Produk dan jasa PTPP yang lebih unggul dan terpercaya dibuktikan dengan
pekerjaan yang dihasilkan dapat memberikan kepercayaan bagi pelanggannya.
Harga dan kinerja produk substitusi berpotensi tinggi karena pelanggan dapat
memilih perusahaan kontraktor dengan harga dan kinerja yang lebih memuaskan.
Produk substitusi dapat memberikan dampak penurunan harga dan perbaikan
kinerja terhadap persaingan dengan PTPP. Oleh karena itu, harga dan kinerja yang
dimiliki produk substitusi terhadap PTPP saat ini akan membuat ancaman produk
substitusi tinggi sehingga indikator harga dan kinerja produk substitusi dikatakan
tinggi.
b. Kecenderungan pembeli terhadap produk substitusi (Buyer Price Sensitivity)

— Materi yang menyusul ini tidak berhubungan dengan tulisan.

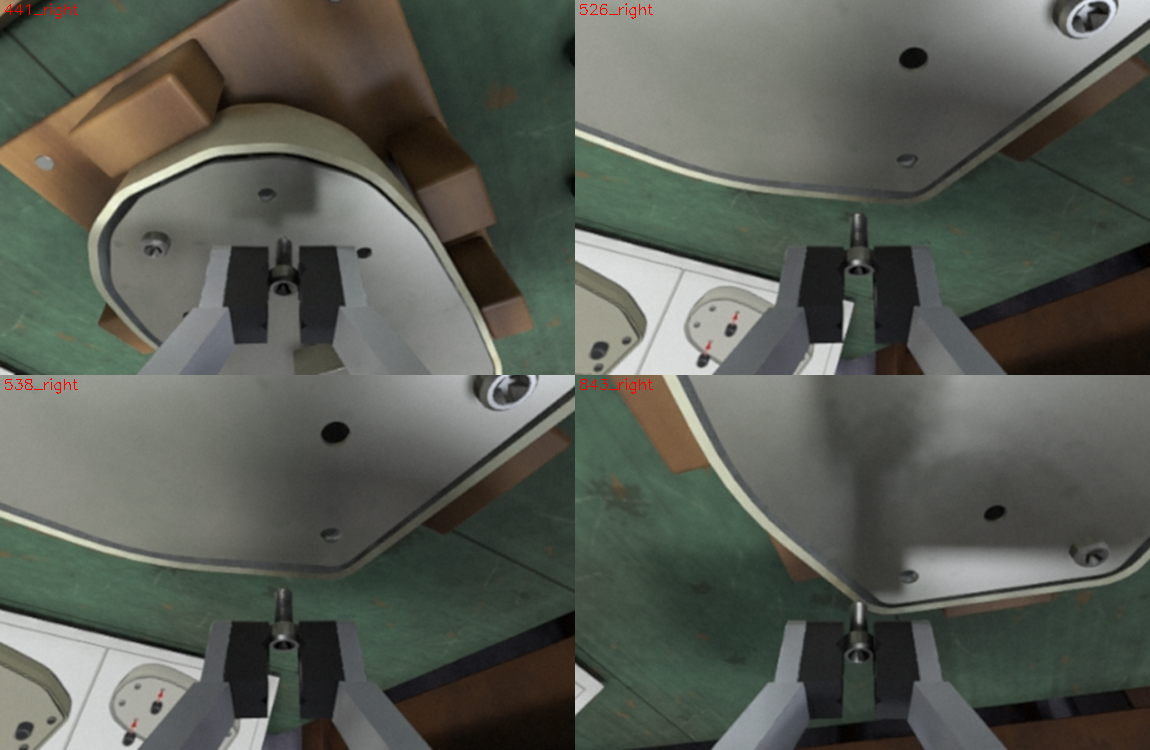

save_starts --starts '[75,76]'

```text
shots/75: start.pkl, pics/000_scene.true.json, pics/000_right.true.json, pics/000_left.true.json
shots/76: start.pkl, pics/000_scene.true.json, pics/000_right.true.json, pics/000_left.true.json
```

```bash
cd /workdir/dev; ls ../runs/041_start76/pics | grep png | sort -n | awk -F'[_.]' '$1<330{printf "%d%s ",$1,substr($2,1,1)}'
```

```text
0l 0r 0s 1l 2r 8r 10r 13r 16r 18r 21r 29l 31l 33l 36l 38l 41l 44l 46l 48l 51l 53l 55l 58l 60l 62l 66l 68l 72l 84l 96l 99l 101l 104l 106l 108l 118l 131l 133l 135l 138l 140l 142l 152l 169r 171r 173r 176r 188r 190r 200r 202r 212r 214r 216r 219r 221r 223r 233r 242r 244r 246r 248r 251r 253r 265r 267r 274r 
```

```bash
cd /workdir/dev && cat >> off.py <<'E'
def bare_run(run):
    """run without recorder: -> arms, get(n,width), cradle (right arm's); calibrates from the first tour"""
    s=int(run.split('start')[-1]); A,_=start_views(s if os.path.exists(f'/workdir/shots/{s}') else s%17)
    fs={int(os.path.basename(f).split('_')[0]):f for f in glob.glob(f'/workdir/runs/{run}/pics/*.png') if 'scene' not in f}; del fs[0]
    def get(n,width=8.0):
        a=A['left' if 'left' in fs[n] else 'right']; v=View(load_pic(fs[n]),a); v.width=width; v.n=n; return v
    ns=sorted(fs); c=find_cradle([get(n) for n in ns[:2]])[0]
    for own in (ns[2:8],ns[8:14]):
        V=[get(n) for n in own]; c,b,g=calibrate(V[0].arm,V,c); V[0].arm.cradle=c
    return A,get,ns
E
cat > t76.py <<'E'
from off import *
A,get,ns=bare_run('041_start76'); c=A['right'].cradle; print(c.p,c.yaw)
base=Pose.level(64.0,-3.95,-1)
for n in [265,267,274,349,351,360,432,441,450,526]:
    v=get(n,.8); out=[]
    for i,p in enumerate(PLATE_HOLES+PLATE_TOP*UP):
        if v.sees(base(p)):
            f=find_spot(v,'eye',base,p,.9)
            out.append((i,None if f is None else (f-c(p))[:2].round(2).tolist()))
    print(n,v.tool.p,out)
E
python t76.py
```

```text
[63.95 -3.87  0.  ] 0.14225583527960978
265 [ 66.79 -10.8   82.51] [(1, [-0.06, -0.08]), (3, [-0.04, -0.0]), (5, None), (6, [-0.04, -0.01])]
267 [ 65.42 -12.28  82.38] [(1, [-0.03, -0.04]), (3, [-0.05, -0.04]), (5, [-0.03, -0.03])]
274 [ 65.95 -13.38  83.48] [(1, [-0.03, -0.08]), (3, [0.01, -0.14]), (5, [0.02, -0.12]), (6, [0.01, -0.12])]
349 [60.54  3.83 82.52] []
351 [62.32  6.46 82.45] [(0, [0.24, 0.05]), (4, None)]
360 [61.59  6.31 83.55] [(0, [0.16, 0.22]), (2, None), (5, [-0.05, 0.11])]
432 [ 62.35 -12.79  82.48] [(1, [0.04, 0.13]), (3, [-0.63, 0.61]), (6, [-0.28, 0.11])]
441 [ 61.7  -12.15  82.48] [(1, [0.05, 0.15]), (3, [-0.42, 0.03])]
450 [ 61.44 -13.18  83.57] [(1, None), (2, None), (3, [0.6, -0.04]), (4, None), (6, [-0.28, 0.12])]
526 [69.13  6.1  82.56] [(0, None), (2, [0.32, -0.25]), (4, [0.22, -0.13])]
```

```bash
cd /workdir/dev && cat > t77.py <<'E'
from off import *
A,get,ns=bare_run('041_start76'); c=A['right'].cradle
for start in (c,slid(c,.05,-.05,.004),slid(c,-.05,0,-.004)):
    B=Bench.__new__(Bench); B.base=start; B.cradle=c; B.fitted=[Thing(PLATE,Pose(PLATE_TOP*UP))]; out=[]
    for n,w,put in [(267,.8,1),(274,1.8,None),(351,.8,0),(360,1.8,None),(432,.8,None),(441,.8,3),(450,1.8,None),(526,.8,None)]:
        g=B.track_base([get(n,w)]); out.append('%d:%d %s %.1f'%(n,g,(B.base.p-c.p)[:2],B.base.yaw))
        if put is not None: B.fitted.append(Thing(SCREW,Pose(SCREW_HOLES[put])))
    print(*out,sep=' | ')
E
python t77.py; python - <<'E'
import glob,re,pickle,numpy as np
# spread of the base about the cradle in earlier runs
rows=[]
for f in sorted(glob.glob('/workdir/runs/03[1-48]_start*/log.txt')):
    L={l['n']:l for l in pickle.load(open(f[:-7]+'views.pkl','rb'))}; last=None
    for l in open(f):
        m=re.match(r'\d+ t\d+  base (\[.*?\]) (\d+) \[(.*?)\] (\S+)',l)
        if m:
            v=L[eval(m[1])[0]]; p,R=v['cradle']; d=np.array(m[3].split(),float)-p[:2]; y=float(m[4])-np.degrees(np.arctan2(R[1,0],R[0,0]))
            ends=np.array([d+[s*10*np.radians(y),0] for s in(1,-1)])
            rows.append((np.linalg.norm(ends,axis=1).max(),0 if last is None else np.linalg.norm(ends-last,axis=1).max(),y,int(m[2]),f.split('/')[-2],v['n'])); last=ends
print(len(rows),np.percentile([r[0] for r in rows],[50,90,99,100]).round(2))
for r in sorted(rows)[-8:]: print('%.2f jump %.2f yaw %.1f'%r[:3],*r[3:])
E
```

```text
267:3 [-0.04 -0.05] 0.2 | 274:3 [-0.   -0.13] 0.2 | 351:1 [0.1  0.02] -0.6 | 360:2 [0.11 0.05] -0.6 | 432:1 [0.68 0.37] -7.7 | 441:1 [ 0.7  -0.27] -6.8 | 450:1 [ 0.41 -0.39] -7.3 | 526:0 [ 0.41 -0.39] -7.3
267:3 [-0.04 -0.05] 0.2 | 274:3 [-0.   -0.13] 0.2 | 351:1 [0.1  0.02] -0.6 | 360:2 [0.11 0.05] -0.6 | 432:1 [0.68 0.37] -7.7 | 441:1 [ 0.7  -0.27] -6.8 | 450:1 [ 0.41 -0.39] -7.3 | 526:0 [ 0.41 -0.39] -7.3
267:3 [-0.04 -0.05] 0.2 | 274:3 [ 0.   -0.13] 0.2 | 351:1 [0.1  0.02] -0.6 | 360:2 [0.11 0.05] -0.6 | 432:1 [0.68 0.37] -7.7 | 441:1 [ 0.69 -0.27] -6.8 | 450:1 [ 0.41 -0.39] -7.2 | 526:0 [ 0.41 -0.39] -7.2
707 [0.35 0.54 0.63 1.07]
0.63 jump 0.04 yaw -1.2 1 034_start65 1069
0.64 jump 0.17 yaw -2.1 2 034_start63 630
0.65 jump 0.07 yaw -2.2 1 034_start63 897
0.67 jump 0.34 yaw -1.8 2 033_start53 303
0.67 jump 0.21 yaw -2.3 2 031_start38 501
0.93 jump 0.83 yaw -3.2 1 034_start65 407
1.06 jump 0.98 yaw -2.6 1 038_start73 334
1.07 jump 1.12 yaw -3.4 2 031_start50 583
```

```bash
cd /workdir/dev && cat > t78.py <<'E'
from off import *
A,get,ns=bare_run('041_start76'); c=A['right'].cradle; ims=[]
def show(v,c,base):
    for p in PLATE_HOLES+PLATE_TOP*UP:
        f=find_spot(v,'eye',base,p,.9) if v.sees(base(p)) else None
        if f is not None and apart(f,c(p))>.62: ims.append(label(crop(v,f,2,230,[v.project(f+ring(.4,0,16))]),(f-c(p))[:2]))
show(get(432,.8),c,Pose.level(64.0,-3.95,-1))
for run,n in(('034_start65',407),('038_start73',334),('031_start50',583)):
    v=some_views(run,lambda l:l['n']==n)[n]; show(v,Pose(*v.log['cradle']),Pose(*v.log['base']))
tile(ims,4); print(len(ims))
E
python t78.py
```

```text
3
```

Ancaman produk substitusi dapat muncul ketika produk substitusi menawarkan
harga yang lebih baik dan produk tersebut memiliki reputasi yang baik karena
memilih dan membeli produk adalah keputusan dari pembeli. Produk substitusi
memiliki penawaran harga yang lebih rendah daripada perusahaan dan pembeli
lebih memilih perusahaan daripada produk substitusi. Penawaran harga yang lebih
rendah dari produk substitusi karena produk substitusi tidak memiliki biaya yang
lebih banyak dari perusahaan seperti biaya peralatan yang memadai. Pembeli lebih
memilih produk daripada perusahaan substitusi di Indonesia karena ketersediaan
dari perusahaan substitusi di Indonesia banyak ditemukan. PTPP mengatasi
pembeli tersebut dengan menjaga kualitas, relasi, dan tenaga ahli untuk pembeli
agar tetap memilih perusahaan sehingga kecenderungan pembeli lebih kepada
produk. Oleh karena itu, ancaman perusahaan substitusi dari indikator
kecenderungan pembeli terhadap produk substitusi dikatakan tinggi.